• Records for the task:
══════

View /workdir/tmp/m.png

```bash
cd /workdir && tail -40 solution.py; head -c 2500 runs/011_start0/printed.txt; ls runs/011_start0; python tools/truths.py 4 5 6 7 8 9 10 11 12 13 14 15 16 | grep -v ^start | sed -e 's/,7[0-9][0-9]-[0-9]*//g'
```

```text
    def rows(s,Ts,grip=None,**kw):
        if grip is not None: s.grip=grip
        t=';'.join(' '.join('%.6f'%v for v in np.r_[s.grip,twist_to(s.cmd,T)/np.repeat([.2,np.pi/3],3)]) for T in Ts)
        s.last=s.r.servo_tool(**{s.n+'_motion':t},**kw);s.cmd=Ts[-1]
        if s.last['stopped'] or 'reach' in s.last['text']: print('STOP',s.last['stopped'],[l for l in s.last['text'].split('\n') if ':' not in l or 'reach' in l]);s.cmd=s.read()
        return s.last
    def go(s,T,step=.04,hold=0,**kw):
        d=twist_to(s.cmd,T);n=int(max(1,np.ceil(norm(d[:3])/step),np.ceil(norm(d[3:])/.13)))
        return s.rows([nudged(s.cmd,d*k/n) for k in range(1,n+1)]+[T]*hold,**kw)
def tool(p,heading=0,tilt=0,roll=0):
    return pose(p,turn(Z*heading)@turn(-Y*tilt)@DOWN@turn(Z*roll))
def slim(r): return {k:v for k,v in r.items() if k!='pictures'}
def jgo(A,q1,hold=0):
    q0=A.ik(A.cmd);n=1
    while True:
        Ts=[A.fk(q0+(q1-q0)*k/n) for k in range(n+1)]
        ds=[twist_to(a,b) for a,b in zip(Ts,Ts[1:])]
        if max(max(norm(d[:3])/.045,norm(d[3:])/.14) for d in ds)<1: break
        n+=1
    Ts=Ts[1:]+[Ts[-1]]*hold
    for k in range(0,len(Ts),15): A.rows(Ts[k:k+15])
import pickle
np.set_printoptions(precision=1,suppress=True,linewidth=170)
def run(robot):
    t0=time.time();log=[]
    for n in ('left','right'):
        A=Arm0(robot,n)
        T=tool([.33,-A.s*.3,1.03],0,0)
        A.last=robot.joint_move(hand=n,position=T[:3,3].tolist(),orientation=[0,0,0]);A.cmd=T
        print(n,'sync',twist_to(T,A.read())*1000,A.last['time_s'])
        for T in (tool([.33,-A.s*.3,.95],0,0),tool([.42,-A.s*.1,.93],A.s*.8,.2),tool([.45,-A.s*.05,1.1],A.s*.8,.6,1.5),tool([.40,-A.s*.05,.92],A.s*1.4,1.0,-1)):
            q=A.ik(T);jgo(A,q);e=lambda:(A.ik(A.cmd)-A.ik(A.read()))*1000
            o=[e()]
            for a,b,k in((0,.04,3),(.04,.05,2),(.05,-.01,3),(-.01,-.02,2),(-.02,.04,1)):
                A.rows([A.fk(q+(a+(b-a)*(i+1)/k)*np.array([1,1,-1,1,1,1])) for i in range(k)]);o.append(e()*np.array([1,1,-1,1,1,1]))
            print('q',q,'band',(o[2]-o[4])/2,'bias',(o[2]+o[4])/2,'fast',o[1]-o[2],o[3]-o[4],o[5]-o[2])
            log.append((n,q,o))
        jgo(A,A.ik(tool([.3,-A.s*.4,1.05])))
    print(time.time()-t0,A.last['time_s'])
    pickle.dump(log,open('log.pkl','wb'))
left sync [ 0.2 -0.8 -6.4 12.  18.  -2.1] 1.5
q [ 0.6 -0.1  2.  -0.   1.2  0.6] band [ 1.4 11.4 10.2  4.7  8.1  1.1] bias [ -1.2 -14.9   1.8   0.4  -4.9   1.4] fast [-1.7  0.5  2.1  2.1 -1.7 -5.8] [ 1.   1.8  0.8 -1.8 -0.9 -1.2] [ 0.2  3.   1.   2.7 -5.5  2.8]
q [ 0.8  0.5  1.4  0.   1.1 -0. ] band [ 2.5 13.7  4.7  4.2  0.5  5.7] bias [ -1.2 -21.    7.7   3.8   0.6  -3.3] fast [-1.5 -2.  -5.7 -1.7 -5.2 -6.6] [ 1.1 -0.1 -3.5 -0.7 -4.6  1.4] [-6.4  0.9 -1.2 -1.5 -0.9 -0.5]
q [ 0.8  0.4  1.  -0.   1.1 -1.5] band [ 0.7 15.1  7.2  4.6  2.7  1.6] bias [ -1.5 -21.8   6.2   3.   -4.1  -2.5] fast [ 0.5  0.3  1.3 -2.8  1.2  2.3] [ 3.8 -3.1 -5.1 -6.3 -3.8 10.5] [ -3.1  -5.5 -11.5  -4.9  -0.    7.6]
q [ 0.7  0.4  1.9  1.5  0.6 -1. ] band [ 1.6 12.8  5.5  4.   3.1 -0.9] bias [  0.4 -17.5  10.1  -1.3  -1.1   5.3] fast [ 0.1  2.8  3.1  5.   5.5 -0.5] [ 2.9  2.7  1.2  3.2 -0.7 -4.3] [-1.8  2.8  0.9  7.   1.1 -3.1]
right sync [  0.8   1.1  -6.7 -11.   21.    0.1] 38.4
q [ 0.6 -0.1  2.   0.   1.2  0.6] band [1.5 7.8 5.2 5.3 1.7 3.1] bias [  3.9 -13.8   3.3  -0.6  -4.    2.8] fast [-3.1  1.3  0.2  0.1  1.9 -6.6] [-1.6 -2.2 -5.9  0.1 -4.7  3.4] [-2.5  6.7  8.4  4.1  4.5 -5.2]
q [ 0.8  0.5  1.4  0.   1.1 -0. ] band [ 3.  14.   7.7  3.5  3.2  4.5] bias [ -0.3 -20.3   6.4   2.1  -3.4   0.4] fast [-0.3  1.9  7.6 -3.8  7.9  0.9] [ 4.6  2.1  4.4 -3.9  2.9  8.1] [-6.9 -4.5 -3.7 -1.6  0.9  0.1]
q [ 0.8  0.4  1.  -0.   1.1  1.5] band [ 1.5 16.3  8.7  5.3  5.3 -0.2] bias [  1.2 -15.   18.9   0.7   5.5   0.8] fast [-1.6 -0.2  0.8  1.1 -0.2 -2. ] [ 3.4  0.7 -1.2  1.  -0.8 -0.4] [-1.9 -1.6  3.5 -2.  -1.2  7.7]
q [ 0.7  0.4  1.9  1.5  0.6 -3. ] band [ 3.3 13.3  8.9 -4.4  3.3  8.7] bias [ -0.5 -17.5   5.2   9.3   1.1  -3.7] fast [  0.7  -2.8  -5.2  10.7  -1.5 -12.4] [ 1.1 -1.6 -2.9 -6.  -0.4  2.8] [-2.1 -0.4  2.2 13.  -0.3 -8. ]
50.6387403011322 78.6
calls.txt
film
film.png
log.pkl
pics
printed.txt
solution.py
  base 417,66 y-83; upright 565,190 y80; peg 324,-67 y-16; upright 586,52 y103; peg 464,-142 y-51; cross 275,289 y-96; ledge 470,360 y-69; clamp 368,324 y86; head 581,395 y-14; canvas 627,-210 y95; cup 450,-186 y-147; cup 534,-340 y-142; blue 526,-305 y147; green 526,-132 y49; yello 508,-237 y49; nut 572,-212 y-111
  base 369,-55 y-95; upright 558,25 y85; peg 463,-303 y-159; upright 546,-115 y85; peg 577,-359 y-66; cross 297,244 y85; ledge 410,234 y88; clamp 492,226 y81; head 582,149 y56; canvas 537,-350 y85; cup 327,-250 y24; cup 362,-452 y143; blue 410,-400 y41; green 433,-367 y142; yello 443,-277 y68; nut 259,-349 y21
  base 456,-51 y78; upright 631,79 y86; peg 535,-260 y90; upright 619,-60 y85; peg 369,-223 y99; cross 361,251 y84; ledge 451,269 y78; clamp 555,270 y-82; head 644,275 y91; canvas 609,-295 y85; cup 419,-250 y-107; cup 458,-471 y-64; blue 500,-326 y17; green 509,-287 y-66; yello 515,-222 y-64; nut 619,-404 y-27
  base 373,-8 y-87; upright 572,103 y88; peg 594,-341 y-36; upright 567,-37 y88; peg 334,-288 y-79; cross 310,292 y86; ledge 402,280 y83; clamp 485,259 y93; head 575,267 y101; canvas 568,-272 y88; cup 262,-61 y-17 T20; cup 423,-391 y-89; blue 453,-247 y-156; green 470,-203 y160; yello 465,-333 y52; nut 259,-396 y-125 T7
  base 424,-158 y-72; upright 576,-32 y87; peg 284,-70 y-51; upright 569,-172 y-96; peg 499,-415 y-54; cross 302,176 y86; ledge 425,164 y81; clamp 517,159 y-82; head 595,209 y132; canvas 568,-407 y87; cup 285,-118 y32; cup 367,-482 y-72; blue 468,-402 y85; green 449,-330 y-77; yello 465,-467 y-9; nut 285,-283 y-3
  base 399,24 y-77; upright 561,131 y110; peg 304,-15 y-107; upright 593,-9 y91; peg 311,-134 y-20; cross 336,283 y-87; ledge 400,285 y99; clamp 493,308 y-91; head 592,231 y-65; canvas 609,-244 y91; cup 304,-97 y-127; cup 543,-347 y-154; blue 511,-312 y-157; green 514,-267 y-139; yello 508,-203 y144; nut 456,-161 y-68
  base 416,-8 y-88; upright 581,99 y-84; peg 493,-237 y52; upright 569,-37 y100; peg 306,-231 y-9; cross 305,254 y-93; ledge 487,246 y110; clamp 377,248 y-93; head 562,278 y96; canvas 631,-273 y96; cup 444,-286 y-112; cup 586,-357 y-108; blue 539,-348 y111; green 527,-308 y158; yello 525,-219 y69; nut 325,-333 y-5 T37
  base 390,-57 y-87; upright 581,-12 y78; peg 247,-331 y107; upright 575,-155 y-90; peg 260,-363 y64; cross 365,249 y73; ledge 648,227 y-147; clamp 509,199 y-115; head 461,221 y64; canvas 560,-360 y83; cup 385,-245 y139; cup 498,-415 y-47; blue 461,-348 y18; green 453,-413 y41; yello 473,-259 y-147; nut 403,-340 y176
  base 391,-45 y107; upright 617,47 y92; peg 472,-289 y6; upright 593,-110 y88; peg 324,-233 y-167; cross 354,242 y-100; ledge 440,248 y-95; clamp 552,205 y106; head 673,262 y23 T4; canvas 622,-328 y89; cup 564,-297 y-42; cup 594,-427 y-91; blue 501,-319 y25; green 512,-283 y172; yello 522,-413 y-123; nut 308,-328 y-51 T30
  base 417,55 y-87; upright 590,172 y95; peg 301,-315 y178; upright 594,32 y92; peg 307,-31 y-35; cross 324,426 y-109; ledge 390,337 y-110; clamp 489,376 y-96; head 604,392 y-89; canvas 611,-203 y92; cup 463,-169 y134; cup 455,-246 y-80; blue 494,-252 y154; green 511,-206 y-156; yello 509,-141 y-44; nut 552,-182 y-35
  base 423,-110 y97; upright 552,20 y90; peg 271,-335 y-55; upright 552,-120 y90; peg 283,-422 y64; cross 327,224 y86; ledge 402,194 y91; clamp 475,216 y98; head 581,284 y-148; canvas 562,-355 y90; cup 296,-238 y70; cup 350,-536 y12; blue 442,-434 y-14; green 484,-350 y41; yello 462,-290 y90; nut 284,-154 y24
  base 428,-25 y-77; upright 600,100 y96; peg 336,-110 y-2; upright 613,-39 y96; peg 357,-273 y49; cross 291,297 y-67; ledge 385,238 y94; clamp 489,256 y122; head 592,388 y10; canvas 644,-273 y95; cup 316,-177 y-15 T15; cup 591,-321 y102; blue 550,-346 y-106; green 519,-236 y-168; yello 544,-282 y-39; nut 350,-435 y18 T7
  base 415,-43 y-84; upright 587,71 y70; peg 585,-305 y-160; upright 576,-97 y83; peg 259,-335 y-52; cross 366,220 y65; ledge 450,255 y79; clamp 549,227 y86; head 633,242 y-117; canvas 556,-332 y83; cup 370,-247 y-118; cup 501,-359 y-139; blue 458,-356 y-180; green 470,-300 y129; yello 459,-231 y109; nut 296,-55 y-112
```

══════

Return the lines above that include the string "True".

    while True:
np.set_printoptions(precision=1,suppress=True,linewidth=170)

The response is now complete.